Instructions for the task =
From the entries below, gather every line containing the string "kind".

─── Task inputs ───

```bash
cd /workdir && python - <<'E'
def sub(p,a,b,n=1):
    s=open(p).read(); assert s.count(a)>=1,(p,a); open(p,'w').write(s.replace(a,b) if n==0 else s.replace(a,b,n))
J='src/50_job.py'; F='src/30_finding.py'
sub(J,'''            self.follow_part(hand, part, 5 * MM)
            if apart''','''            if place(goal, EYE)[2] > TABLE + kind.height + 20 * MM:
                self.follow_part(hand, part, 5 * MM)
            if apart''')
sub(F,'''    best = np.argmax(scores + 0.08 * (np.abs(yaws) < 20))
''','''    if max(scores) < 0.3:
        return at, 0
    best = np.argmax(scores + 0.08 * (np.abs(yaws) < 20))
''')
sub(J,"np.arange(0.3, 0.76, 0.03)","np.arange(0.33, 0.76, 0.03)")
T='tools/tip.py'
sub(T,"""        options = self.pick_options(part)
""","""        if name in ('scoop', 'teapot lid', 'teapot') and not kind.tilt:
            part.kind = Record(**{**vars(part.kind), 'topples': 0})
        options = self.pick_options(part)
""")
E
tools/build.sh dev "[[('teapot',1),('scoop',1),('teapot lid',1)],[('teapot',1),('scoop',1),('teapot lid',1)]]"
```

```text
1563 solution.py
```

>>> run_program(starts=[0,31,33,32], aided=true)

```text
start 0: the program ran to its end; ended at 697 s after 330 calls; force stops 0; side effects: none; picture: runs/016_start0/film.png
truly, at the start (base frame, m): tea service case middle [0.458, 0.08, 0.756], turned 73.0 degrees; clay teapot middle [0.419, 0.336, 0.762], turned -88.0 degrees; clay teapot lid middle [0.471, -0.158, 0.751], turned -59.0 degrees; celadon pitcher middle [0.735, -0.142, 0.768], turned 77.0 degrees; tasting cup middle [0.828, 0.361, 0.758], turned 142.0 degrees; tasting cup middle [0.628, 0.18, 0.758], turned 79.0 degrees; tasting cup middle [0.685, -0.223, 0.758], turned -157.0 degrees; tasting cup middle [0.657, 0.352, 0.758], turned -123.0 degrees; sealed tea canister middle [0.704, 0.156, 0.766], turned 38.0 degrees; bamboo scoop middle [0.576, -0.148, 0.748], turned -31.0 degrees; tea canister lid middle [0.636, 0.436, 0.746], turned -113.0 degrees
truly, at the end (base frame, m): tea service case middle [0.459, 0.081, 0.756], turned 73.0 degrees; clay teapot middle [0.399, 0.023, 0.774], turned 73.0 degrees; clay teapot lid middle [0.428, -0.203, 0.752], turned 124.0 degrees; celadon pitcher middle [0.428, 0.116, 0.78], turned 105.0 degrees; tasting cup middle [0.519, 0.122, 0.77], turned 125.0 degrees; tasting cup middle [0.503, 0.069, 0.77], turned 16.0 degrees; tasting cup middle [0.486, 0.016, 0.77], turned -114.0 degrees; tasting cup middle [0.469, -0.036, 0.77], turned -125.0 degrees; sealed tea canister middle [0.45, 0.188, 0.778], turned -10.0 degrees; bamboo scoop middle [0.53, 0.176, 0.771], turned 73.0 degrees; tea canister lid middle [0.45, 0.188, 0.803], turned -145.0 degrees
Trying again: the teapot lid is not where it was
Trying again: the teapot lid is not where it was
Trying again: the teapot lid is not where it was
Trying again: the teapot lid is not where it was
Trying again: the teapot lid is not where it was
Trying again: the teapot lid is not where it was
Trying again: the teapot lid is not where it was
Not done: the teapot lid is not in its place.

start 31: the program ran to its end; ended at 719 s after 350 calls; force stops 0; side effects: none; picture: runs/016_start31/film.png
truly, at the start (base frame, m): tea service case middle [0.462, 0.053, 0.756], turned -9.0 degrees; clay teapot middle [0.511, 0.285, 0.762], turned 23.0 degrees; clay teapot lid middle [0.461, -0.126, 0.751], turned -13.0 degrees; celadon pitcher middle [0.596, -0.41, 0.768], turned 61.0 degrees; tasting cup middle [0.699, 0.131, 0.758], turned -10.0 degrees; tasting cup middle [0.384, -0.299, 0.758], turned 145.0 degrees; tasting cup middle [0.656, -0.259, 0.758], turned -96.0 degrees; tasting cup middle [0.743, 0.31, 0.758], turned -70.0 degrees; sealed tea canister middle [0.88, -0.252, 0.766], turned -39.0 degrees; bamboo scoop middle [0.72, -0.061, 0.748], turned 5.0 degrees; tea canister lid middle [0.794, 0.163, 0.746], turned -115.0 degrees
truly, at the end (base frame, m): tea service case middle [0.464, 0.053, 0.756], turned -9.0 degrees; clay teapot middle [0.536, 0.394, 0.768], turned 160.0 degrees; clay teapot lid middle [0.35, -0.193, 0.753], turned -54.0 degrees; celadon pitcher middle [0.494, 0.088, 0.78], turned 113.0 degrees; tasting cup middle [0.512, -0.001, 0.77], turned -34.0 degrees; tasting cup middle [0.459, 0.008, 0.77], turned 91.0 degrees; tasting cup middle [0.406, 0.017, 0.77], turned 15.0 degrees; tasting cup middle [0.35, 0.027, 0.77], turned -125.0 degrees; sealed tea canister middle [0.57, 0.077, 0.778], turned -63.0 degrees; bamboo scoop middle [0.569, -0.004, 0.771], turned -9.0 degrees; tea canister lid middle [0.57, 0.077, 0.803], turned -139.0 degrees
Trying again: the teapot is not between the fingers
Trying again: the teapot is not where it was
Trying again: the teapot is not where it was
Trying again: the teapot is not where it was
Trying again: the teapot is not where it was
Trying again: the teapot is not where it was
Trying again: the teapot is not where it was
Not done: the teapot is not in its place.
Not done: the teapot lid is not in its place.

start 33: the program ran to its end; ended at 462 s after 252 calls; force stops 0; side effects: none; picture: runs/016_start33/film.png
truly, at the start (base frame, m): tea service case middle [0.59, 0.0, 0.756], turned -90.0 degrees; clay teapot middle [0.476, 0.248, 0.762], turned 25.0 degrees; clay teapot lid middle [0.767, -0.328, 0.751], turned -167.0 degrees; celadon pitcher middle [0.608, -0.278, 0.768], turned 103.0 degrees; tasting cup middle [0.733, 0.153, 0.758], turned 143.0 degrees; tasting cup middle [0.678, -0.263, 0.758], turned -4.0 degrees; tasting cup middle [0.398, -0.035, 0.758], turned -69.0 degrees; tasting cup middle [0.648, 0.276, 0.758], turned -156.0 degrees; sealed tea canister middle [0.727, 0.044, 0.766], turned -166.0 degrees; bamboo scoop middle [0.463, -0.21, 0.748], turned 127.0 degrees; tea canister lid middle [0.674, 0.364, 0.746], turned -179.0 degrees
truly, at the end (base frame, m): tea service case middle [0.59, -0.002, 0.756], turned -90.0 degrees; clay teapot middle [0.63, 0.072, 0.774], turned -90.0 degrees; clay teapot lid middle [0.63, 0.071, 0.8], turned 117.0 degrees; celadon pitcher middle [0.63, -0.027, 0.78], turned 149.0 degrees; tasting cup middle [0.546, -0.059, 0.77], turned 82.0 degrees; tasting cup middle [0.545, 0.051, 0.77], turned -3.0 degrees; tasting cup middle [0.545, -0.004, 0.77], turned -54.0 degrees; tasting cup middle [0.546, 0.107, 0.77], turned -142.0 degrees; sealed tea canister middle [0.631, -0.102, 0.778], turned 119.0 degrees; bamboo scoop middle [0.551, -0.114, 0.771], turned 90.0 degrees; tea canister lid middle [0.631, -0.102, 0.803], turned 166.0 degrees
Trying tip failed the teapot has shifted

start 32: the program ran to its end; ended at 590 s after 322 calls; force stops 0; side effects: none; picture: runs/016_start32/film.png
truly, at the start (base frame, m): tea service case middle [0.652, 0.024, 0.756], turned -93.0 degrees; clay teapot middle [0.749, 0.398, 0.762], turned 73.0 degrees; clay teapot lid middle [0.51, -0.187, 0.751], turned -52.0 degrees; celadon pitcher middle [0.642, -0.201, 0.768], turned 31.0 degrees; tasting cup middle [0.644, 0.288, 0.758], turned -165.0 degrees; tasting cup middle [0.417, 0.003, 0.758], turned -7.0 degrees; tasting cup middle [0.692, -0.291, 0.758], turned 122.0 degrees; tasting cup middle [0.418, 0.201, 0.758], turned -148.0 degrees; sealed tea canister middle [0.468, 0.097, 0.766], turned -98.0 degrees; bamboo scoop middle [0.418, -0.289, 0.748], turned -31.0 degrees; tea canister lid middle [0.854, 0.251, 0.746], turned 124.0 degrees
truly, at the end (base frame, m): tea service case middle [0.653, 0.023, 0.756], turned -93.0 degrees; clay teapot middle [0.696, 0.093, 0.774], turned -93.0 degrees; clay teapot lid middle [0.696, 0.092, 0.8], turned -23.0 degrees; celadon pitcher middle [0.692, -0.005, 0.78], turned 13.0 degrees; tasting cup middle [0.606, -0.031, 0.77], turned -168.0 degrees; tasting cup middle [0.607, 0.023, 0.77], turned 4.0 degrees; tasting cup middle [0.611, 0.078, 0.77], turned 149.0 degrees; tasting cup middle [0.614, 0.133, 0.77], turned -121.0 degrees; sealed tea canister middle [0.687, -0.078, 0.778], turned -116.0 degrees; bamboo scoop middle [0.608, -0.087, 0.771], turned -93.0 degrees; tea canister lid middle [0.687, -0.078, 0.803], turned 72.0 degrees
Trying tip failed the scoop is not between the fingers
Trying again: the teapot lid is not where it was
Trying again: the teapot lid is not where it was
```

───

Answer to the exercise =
            if apart''','''            if place(goal, EYE)[2] > TABLE + kind.height + 20 * MM:
""","""        if name in ('scoop', 'teapot lid', 'teapot') and not kind.tilt:
            part.kind = Record(**{**vars(part.kind), 'topples': 0})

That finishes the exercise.